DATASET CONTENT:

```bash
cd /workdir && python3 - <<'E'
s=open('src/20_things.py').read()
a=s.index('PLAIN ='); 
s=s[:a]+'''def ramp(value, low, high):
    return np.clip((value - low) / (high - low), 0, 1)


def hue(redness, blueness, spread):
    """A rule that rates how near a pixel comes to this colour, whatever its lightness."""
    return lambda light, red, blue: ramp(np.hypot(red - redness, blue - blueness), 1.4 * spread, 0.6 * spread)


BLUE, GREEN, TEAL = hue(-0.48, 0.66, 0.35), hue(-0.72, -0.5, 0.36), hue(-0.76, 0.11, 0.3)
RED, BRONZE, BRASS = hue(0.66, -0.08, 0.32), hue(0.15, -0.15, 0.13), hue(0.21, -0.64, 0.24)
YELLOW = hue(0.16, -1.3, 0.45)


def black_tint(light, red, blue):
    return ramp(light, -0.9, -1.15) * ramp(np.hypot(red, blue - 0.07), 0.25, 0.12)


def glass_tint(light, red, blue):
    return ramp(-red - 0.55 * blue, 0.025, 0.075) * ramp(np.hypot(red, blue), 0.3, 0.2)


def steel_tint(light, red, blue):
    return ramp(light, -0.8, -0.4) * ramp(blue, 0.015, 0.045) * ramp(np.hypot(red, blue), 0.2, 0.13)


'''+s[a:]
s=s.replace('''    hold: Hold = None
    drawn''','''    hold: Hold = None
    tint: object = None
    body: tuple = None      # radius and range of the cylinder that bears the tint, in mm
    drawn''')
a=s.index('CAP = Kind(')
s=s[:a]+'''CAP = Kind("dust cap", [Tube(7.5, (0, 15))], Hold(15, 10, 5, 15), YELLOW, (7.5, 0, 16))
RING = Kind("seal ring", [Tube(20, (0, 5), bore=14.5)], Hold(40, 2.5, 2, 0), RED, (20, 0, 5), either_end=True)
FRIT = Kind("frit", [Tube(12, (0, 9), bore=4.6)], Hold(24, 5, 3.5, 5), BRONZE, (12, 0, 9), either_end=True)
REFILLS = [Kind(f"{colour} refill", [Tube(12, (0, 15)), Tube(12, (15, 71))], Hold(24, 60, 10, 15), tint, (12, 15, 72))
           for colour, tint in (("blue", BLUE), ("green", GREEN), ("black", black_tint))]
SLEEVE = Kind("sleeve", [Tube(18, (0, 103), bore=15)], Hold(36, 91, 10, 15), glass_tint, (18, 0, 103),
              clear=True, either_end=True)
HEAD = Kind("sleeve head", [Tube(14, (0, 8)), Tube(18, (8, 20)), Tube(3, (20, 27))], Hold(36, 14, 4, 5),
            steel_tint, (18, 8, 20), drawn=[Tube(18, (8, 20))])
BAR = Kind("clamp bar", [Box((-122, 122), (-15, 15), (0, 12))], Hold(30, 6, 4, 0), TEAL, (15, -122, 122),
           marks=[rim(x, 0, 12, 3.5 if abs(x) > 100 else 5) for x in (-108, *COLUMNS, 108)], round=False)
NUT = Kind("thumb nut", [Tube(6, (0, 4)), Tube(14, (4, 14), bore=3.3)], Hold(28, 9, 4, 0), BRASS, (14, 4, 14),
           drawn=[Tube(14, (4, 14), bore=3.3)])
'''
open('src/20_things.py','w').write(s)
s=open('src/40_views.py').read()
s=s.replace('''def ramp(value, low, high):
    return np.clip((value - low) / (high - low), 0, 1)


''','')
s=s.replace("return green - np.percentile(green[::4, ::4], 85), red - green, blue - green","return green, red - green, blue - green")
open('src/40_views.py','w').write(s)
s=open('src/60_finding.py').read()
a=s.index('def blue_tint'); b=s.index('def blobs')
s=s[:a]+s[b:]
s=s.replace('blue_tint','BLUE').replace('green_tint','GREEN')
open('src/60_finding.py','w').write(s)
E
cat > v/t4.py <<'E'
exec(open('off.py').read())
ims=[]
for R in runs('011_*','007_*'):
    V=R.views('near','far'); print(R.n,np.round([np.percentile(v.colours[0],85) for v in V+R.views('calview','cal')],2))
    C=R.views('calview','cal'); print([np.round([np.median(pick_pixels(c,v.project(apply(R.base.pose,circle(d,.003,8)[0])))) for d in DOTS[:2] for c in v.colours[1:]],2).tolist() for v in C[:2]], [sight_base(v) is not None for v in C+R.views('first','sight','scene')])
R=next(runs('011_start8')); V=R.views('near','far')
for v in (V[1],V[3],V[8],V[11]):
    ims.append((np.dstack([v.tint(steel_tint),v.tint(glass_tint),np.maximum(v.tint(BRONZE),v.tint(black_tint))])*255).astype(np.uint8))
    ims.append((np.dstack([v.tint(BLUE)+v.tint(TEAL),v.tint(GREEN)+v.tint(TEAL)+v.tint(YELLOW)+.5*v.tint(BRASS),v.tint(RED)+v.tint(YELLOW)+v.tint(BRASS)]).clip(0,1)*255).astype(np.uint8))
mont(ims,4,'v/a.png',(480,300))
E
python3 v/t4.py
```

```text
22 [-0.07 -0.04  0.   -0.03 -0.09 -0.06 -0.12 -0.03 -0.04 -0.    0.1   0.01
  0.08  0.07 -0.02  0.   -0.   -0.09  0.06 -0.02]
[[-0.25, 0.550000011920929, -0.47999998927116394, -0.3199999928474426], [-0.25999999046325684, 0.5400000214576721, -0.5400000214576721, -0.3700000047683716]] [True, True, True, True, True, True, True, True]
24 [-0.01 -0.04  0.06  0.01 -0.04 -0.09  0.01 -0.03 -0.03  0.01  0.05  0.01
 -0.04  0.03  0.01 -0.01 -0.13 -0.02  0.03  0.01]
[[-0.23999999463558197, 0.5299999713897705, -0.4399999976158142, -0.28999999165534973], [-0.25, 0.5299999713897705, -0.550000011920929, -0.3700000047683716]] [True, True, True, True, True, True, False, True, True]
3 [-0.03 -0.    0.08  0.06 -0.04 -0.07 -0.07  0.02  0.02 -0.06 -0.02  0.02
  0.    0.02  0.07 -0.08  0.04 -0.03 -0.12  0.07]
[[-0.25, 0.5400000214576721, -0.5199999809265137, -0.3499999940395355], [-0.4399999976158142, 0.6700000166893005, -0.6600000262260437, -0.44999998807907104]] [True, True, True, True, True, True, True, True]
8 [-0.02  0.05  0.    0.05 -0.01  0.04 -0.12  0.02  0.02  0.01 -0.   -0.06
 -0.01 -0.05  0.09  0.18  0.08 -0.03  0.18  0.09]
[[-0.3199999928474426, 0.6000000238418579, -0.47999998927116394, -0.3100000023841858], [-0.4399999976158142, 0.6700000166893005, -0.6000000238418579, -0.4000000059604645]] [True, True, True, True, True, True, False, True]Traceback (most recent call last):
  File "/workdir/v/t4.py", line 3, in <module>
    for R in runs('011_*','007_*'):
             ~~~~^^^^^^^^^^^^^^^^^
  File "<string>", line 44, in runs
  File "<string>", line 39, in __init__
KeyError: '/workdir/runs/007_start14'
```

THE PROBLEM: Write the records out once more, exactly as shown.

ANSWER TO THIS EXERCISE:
```bash
cd /workdir && python3 - <<'E'
s=open('src/20_things.py').read()
a=s.index('PLAIN ='); 
s=s[:a]+'''def ramp(value, low, high):
    return np.clip((value - low) / (high - low), 0, 1)


def hue(redness, blueness, spread):
    """A rule that rates how near a pixel comes to this colour, whatever its lightness."""
    return lambda light, red, blue: ramp(np.hypot(red - redness, blue - blueness), 1.4 * spread, 0.6 * spread)


BLUE, GREEN, TEAL = hue(-0.48, 0.66, 0.35), hue(-0.72, -0.5, 0.36), hue(-0.76, 0.11, 0.3)
RED, BRONZE, BRASS = hue(0.66, -0.08, 0.32), hue(0.15, -0.15, 0.13), hue(0.21, -0.64, 0.24)
YELLOW = hue(0.16, -1.3, 0.45)


def black_tint(light, red, blue):
    return ramp(light, -0.9, -1.15) * ramp(np.hypot(red, blue - 0.07), 0.25, 0.12)


def glass_tint(light, red, blue):
    return ramp(-red - 0.55 * blue, 0.025, 0.075) * ramp(np.hypot(red, blue), 0.3, 0.2)


def steel_tint(light, red, blue):
    return ramp(light, -0.8, -0.4) * ramp(blue, 0.015, 0.045) * ramp(np.hypot(red, blue), 0.2, 0.13)


'''+s[a:]
s=s.replace('''    hold: Hold = None
    drawn''','''    hold: Hold = None
    tint: object = None
    body: tuple = None      # radius and range of the cylinder that bears the tint, in mm
    drawn''')
a=s.index('CAP = Kind(')
s=s[:a]+'''CAP = Kind("dust cap", [Tube(7.5, (0, 15))], Hold(15, 10, 5, 15), YELLOW, (7.5, 0, 16))
RING = Kind("seal ring", [Tube(20, (0, 5), bore=14.5)], Hold(40, 2.5, 2, 0), RED, (20, 0, 5), either_end=True)
FRIT = Kind("frit", [Tube(12, (0, 9), bore=4.6)], Hold(24, 5, 3.5, 5), BRONZE, (12, 0, 9), either_end=True)
REFILLS = [Kind(f"{colour} refill", [Tube(12, (0, 15)), Tube(12, (15, 71))], Hold(24, 60, 10, 15), tint, (12, 15, 72))
           for colour, tint in (("blue", BLUE), ("green", GREEN), ("black", black_tint))]
SLEEVE = Kind("sleeve", [Tube(18, (0, 103), bore=15)], Hold(36, 91, 10, 15), glass_tint, (18, 0, 103),
              clear=True, either_end=True)
HEAD = Kind("sleeve head", [Tube(14, (0, 8)), Tube(18, (8, 20)), Tube(3, (20, 27))], Hold(36, 14, 4, 5),
            steel_tint, (18, 8, 20), drawn=[Tube(18, (8, 20))])
BAR = Kind("clamp bar", [Box((-122, 122), (-15, 15), (0, 12))], Hold(30, 6, 4, 0), TEAL, (15, -122, 122),
           marks=[rim(x, 0, 12, 3.5 if abs(x) > 100 else 5) for x in (-108, *COLUMNS, 108)], round=False)
NUT = Kind("thumb nut", [Tube(6, (0, 4)), Tube(14, (4, 14), bore=3.3)], Hold(28, 9, 4, 0), BRASS, (14, 4, 14),
           drawn=[Tube(14, (4, 14), bore=3.3)])
'''
open('src/20_things.py','w').write(s)
s=open('src/40_views.py').read()
s=s.replace('''def ramp(value, low, high):
    return np.clip((value - low) / (high - low), 0, 1)


''','')
s=s.replace("return green - np.percentile(green[::4, ::4], 85), red - green, blue - green","return green, red - green, blue - green")
open('src/40_views.py','w').write(s)
s=open('src/60_finding.py').read()
a=s.index('def blue_tint'); b=s.index('def blobs')
s=s[:a]+s[b:]
s=s.replace('blue_tint','BLUE').replace('green_tint','GREEN')
open('src/60_finding.py','w').write(s)
E
cat > v/t4.py <<'E'
exec(open('off.py').read())
ims=[]
for R in runs('011_*','007_*'):
    V=R.views('near','far'); print(R.n,np.round([np.percentile(v.colours[0],85) for v in V+R.views('calview','cal')],2))
    C=R.views('calview','cal'); print([np.round([np.median(pick_pixels(c,v.project(apply(R.base.pose,circle(d,.003,8)[0])))) for d in DOTS[:2] for c in v.colours[1:]],2).tolist() for v in C[:2]], [sight_base(v) is not None for v in C+R.views('first','sight','scene')])
R=next(runs('011_start8')); V=R.views('near','far')
for v in (V[1],V[3],V[8],V[11]):
    ims.append((np.dstack([v.tint(steel_tint),v.tint(glass_tint),np.maximum(v.tint(BRONZE),v.tint(black_tint))])*255).astype(np.uint8))
    ims.append((np.dstack([v.tint(BLUE)+v.tint(TEAL),v.tint(GREEN)+v.tint(TEAL)+v.tint(YELLOW)+.5*v.tint(BRASS),v.tint(RED)+v.tint(YELLOW)+v.tint(BRASS)]).clip(0,1)*255).astype(np.uint8))
mont(ims,4,'v/a.png',(480,300))
E
python3 v/t4.py
```

```text
22 [-0.07 -0.04  0.   -0.03 -0.09 -0.06 -0.12 -0.03 -0.04 -0.    0.1   0.01
  0.08  0.07 -0.02  0.   -0.   -0.09  0.06 -0.02]
[[-0.25, 0.550000011920929, -0.47999998927116394, -0.3199999928474426], [-0.25999999046325684, 0.5400000214576721, -0.5400000214576721, -0.3700000047683716]] [True, True, True, True, True, True, True, True]
24 [-0.01 -0.04  0.06  0.01 -0.04 -0.09  0.01 -0.03 -0.03  0.01  0.05  0.01
 -0.04  0.03  0.01 -0.01 -0.13 -0.02  0.03  0.01]
[[-0.23999999463558197, 0.5299999713897705, -0.4399999976158142, -0.28999999165534973], [-0.25, 0.5299999713897705, -0.550000011920929, -0.3700000047683716]] [True, True, True, True, True, True, False, True, True]
3 [-0.03 -0.    0.08  0.06 -0.04 -0.07 -0.07  0.02  0.02 -0.06 -0.02  0.02
  0.    0.02  0.07 -0.08  0.04 -0.03 -0.12  0.07]
[[-0.25, 0.5400000214576721, -0.5199999809265137, -0.3499999940395355], [-0.4399999976158142, 0.6700000166893005, -0.6600000262260437, -0.44999998807907104]] [True, True, True, True, True, True, True, True]
8 [-0.02  0.05  0.    0.05 -0.01  0.04 -0.12  0.02  0.02  0.01 -0.   -0.06
 -0.01 -0.05  0.09  0.18  0.08 -0.03  0.18  0.09]
[[-0.3199999928474426, 0.6000000238418579, -0.47999998927116394, -0.3100000023841858], [-0.4399999976158142, 0.6700000166893005, -0.6000000238418579, -0.4000000059604645]] [True, True, True, True, True, True, False, True]Traceback (most recent call last):
  File "/workdir/v/t4.py", line 3, in <module>
    for R in runs('011_*','007_*'):
             ~~~~^^^^^^^^^^^^^^^^^
  File "<string>", line 44, in runs
  File "<string>", line 39, in __init__
KeyError: '/workdir/runs/007_start14'
```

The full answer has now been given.